Need to lose weight? Pick one habit.

The question I receive most often when people learn I’m a personal trainer is “What’s the best way to lose weight?”

Such a simple question. And the answer can be so complex. My answer used to always be, “Move more, eat less.” And in some ways, that’s still a good answer. But most people already know that. Most people know they eat too much, and exercise too little. Yet, they still struggle with their weight.

So, I want to break it down for you a little more.

If you have weight issues, I can say with much certainty that it’s probably your diet. I see people at the gym day after day, year after year, whose bodies never change or don’t change much. No matter how often or how hard they exercise, their weight stays basically the same. Which means it’s their diet.

As much as it pains me to say this, diet is at least 80% of the equation when it comes to weight loss. Dammit. I’d much rather work out hard every day than change my eating. Eating is fun. Life’s too short to be on a diet all the time.

Wait. Did I say ‘diet’? Bad, bad trainer. Diet is a four-letter word. Diets are meant to go on and off of. Stay far away from them. Just say no.

Let me clarify. When I say “diet” I just mean “way of eating.”

If you want to lose weight (and keep it off!), you need to change your way of eating. And the easiest way to do this is by working on your habits one at a time. Some people like to go cold turkey and change all their habits at once, but this can be overwhelming.

I suggest picking one habit and mastering that before moving on. How do you pick a habit to work on, how do you know which one to choose? I suggest picking your worst habit, the thing that’s holding you back the most.

Here are some habits that could be holding you back.

Eating for reasons other than hunger—this is the big one for me. I eat when I’m happy, sad, mad, frustrated and just because the food is there. I rarely eat just because I’m hungry. If this is a problem for you, too, then try waiting until you feel hungry before you eat. Before grabbing something to snack on, ask yourself this simple question: “Am I hungry?” If not, choose not to eat right then.

Eating until you’re stuffed—You might be eating only when hungry and choosing healthy foods, but if you’re eating until you’re beyond full/satisfied, chances are good that you’re over-eating. Our empty stomachs are about the size of our fists. Think about that. It doesn’t take a lot of food to fill it. Our stomachs are also very flexible and will stretch. Flexible bodies are a good thing. Flexible stomachs can lead to over-eating. At your next meal, try stopping when you’re satisfied, not full. And certainly not stuffed. This is easier said than done, especially if you’re eating something really yummy, and if you’re used to eating until you’re full. The Japanese call this “hara hachi bun me” which means, eating until 80% full.

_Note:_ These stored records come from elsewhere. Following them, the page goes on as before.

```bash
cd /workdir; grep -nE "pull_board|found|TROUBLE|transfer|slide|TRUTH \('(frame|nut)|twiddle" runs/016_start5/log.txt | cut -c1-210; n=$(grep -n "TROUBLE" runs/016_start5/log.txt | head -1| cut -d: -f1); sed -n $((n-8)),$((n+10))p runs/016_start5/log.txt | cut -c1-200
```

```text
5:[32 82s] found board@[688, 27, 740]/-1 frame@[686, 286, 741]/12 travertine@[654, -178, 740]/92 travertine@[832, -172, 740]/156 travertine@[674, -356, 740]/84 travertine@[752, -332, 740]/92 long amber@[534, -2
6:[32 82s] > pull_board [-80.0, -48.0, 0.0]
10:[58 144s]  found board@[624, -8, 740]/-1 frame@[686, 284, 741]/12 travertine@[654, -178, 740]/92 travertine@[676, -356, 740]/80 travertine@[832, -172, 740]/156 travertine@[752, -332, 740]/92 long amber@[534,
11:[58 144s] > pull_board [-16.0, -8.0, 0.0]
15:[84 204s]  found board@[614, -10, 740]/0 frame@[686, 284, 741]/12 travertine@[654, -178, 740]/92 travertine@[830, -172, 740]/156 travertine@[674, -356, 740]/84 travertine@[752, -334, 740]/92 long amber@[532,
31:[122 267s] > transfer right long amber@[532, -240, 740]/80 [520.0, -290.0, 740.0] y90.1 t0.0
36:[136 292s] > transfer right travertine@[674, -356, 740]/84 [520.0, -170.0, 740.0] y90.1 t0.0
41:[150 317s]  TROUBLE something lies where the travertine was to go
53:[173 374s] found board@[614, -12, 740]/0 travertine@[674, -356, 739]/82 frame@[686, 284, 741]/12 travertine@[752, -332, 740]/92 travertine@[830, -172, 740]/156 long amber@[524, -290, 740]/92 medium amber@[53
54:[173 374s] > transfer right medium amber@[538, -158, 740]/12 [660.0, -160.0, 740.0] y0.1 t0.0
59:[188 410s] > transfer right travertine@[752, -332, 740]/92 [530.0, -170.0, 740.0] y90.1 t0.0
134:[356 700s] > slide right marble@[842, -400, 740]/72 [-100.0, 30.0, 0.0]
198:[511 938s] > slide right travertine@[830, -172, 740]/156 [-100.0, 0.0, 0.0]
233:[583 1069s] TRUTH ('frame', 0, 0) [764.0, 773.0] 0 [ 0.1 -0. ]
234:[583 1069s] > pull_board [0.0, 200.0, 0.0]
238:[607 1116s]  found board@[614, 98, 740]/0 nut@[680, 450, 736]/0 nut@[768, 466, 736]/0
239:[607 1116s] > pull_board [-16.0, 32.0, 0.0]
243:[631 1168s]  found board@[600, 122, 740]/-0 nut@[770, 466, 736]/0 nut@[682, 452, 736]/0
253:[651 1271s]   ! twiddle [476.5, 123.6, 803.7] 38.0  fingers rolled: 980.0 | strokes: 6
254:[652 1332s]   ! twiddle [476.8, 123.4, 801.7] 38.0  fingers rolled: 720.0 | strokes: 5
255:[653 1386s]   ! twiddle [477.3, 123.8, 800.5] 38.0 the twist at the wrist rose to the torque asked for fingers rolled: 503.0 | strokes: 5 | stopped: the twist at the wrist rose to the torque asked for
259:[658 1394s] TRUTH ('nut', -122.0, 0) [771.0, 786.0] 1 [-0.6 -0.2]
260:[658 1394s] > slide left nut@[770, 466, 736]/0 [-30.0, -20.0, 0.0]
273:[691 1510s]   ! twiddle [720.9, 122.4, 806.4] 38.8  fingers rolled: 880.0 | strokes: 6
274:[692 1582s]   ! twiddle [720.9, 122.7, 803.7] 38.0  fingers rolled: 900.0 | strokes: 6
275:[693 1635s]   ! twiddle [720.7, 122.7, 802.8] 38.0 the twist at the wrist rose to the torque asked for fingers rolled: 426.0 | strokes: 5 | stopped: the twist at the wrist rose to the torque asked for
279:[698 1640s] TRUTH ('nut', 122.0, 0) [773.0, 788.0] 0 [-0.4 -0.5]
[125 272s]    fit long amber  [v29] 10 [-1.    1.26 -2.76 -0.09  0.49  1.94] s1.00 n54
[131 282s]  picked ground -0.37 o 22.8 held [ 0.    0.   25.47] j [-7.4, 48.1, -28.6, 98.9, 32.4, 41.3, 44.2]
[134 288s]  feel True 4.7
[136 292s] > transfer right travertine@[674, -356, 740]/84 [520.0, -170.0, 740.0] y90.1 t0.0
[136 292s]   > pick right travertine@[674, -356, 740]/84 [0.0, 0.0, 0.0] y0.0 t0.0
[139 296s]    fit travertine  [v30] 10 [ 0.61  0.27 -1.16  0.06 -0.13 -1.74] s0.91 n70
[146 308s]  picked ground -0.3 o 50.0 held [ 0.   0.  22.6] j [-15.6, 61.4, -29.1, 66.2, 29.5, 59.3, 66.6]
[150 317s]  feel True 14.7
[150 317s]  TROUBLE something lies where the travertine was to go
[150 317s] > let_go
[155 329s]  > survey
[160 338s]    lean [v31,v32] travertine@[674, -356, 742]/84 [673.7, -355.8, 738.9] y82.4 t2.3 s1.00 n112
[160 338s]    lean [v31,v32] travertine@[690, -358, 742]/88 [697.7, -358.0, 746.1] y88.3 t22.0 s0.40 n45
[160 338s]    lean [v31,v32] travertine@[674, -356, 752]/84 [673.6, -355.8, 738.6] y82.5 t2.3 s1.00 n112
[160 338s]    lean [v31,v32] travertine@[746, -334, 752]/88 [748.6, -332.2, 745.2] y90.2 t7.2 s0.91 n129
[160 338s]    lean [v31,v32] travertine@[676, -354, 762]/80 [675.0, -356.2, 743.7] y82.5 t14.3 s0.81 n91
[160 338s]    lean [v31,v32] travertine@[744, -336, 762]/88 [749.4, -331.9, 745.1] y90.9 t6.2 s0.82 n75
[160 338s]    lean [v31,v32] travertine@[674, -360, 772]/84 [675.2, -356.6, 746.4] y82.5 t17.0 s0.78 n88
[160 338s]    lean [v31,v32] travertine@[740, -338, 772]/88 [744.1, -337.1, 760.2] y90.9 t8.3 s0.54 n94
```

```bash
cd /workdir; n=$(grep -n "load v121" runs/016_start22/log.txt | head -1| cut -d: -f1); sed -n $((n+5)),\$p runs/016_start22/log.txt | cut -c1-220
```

Eating too much processed foods — What are processed foods? Anything that comes from a factory and not the ground or the earth. Anything that has a label or a long list of ingredients. That diet frozen meal might be low on calories, but have you taken a look at the ingredient list?  Focus on whole foods. If it has a label with more than just a few ingredients, you should choose that food less frequently (notice I’m not telling you to never eat it. Just limit it. Moderation, baby!). Make at least 80% of your diet unprocessed foods.

Not drinking enough water — If you’re dehydrated, you’re going to feel tired, depressed, grumpy and out of sorts. You’ll be less likely to make good food choices or exercise because you’re… well… too tired, depressed, grumpy and out of sorts. LOL. You’ve probably heard some rules—drink 8 glasses of water a day or drink half your weight in ounces. Those are fine rules, but here’s an easier way to stay hydrated: Drink 16 ounces of plain water each morning when you first get out of bed. Then look at your pee throughout the day. If it’s dark yellow or gold, you’re dehydrated so drink up. If it’s almost clear or pale, you’re hydrated. Try drinking 4-8 ounces of plain water before each meal and whenever you’re hungry to stay hydrated throughout the day.

Not eating enough fruits and vegetables — This is probably the fastest and easiest way to improve your diet. Most of us eat only one or two servings of produce a day, if that. And don’t be afraid of fruit. Unless your doctor has told you to avoid or limit it, remind yourself that the world isn’t getting fatter because we eat too many bananas or apples. Take stock of your diet now. How many fruits and vegetables are you eating each day on average? Unless you’re eating 7-10 servings, it’s not enough. So eat more. One piece of fruit or salad at a time.

I could go on and on about habits and food choices, but those are the biggest issues I see (and struggle with myself). So start there and good luck!